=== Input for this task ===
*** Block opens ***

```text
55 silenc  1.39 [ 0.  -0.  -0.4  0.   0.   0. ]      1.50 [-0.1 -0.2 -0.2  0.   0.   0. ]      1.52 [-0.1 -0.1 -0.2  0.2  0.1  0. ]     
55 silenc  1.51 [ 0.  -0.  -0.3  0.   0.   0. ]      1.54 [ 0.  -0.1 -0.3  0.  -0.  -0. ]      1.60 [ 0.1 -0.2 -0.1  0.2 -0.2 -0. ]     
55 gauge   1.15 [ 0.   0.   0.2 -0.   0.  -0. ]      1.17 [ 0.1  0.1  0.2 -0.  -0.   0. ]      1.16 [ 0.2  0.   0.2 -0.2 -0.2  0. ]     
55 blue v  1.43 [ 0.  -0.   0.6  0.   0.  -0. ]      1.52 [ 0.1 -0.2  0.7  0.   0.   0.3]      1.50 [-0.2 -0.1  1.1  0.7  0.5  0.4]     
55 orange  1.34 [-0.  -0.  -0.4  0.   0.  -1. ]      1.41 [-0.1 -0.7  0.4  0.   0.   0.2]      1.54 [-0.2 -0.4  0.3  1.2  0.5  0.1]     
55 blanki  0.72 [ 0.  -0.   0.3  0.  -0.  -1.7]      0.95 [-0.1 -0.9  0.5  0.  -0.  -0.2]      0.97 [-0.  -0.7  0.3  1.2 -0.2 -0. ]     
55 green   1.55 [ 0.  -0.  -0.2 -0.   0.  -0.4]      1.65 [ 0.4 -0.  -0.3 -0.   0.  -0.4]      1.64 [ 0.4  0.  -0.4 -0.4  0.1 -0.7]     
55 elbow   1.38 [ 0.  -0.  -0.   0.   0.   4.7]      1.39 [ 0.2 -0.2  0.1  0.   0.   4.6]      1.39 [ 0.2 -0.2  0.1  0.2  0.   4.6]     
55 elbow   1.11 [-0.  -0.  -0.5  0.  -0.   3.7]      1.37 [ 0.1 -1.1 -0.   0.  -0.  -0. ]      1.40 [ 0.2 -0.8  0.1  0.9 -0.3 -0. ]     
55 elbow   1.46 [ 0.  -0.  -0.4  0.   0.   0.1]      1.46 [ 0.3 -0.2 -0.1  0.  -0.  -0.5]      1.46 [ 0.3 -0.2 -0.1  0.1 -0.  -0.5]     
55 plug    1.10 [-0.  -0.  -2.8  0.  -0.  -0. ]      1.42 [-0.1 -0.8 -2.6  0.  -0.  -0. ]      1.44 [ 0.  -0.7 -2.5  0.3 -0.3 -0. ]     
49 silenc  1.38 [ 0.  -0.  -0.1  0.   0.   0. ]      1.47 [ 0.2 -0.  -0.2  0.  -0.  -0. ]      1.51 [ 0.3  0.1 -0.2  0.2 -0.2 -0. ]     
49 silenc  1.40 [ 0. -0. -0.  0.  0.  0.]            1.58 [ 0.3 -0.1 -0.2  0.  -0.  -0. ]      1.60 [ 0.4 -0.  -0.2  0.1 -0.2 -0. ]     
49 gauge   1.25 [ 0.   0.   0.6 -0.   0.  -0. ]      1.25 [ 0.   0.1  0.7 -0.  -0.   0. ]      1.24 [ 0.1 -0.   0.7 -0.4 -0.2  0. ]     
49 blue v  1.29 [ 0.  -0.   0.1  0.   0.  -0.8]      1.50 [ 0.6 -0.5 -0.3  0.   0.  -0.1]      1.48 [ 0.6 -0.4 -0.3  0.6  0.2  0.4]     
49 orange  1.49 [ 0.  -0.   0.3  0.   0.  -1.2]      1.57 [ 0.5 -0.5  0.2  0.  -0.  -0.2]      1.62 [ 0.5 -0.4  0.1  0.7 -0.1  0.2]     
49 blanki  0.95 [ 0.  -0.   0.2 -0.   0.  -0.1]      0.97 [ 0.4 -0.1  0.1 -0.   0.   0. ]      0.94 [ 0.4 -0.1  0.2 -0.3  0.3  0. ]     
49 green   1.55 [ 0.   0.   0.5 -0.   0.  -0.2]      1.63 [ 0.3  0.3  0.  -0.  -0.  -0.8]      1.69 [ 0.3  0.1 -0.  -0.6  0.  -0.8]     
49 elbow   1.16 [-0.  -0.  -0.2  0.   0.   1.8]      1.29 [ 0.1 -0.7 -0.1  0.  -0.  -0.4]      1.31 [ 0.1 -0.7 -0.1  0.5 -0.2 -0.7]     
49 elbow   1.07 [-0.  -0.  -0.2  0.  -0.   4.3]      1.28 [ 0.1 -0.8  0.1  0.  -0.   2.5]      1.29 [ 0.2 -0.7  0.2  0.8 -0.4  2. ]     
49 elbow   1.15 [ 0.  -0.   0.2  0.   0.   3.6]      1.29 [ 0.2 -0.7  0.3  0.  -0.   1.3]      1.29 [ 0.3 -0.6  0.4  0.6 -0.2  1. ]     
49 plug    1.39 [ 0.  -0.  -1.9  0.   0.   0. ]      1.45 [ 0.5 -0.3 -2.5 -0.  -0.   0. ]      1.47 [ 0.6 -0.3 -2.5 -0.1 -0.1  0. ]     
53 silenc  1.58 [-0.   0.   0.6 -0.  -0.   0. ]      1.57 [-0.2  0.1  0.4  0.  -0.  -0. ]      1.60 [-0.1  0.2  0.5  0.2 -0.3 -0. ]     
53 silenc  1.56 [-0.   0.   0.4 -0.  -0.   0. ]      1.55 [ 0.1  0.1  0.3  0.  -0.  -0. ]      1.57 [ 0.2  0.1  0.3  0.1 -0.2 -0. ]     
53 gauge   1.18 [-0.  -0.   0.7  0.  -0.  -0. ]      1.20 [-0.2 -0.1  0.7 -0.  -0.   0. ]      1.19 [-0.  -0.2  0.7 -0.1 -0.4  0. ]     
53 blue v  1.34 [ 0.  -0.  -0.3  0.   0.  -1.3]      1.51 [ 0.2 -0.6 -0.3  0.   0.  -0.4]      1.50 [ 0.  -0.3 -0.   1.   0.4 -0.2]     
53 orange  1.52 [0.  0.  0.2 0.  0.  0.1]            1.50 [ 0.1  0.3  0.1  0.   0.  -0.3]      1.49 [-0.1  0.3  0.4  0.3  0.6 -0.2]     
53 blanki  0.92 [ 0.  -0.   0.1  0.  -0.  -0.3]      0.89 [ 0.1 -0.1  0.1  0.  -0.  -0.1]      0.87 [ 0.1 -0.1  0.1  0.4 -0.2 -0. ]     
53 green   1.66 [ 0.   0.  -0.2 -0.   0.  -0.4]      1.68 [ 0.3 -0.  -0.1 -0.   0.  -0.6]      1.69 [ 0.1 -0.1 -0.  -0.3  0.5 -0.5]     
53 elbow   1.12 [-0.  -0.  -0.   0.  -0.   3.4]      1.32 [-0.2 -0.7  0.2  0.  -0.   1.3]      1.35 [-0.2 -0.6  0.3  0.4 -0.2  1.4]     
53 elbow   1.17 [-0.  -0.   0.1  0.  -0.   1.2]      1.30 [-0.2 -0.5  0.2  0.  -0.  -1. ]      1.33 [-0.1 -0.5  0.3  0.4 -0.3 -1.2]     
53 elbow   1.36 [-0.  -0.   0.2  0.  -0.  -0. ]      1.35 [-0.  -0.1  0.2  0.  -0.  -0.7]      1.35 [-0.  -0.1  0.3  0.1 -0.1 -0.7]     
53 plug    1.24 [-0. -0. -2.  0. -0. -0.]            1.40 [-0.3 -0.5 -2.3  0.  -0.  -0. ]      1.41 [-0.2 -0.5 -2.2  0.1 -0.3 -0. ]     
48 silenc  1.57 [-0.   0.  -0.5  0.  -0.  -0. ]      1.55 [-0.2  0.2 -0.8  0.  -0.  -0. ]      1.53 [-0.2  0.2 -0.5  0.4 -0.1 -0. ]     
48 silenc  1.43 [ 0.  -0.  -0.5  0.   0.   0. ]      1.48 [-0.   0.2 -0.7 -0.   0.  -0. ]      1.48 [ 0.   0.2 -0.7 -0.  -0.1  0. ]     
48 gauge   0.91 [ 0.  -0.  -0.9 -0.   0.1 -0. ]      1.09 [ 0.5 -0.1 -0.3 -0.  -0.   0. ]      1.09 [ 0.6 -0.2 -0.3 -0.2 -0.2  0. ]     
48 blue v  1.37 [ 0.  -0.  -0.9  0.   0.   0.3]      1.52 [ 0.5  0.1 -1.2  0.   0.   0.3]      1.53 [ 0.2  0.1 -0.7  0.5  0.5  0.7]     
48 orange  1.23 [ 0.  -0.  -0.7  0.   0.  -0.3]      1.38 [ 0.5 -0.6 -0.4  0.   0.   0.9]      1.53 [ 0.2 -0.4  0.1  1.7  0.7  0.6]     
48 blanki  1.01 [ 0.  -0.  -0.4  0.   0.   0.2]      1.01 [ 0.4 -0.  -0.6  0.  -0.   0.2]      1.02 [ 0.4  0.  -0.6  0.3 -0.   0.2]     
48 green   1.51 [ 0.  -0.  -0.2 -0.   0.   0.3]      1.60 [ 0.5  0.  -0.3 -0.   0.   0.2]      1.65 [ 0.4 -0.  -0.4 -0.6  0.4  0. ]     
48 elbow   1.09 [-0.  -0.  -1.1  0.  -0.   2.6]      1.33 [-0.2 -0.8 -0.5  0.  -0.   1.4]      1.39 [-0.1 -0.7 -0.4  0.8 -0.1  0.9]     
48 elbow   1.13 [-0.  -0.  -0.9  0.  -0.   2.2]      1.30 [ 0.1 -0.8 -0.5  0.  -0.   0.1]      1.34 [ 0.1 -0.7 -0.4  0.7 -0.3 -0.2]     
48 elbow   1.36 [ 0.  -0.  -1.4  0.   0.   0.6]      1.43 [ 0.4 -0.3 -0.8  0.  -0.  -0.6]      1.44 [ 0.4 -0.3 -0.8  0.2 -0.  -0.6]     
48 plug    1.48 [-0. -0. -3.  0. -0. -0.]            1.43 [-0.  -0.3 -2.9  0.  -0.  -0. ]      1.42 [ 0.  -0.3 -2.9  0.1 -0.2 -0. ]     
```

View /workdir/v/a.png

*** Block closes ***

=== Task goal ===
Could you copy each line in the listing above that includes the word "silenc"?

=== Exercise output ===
55 silenc  1.39 [ 0.  -0.  -0.4  0.   0.   0. ]      1.50 [-0.1 -0.2 -0.2  0.   0.   0. ]      1.52 [-0.1 -0.1 -0.2  0.2  0.1  0. ]     
55 silenc  1.51 [ 0.  -0.  -0.3  0.   0.   0. ]      1.54 [ 0.  -0.1 -0.3  0.  -0.  -0. ]      1.60 [ 0.1 -0.2 -0.1  0.2 -0.2 -0. ]     
49 silenc  1.38 [ 0.  -0.  -0.1  0.   0.   0. ]      1.47 [ 0.2 -0.  -0.2  0.  -0.  -0. ]      1.51 [ 0.3  0.1 -0.2  0.2 -0.2 -0. ]     
49 silenc  1.40 [ 0. -0. -0.  0.  0.  0.]            1.58 [ 0.3 -0.1 -0.2  0.  -0.  -0. ]      1.60 [ 0.4 -0.  -0.2  0.1 -0.2 -0. ]     
53 silenc  1.58 [-0.   0.   0.6 -0.  -0.   0. ]      1.57 [-0.2  0.1  0.4  0.  -0.  -0. ]      1.60 [-0.1  0.2  0.5  0.2 -0.3 -0. ]     
53 silenc  1.56 [-0.   0.   0.4 -0.  -0.   0. ]      1.55 [ 0.1  0.1  0.3  0.  -0.  -0. ]      1.57 [ 0.2  0.1  0.3  0.1 -0.2 -0. ]     
48 silenc  1.57 [-0.   0.  -0.5  0.  -0.  -0. ]      1.55 [-0.2  0.2 -0.8  0.  -0.  -0. ]      1.53 [-0.2  0.2 -0.5  0.4 -0.1 -0. ]     
48 silenc  1.43 [ 0.  -0.  -0.5  0.   0.   0. ]      1.48 [-0.   0.2 -0.7 -0.   0.  -0. ]      1.48 [ 0.   0.2 -0.7 -0.  -0.1  0. ]     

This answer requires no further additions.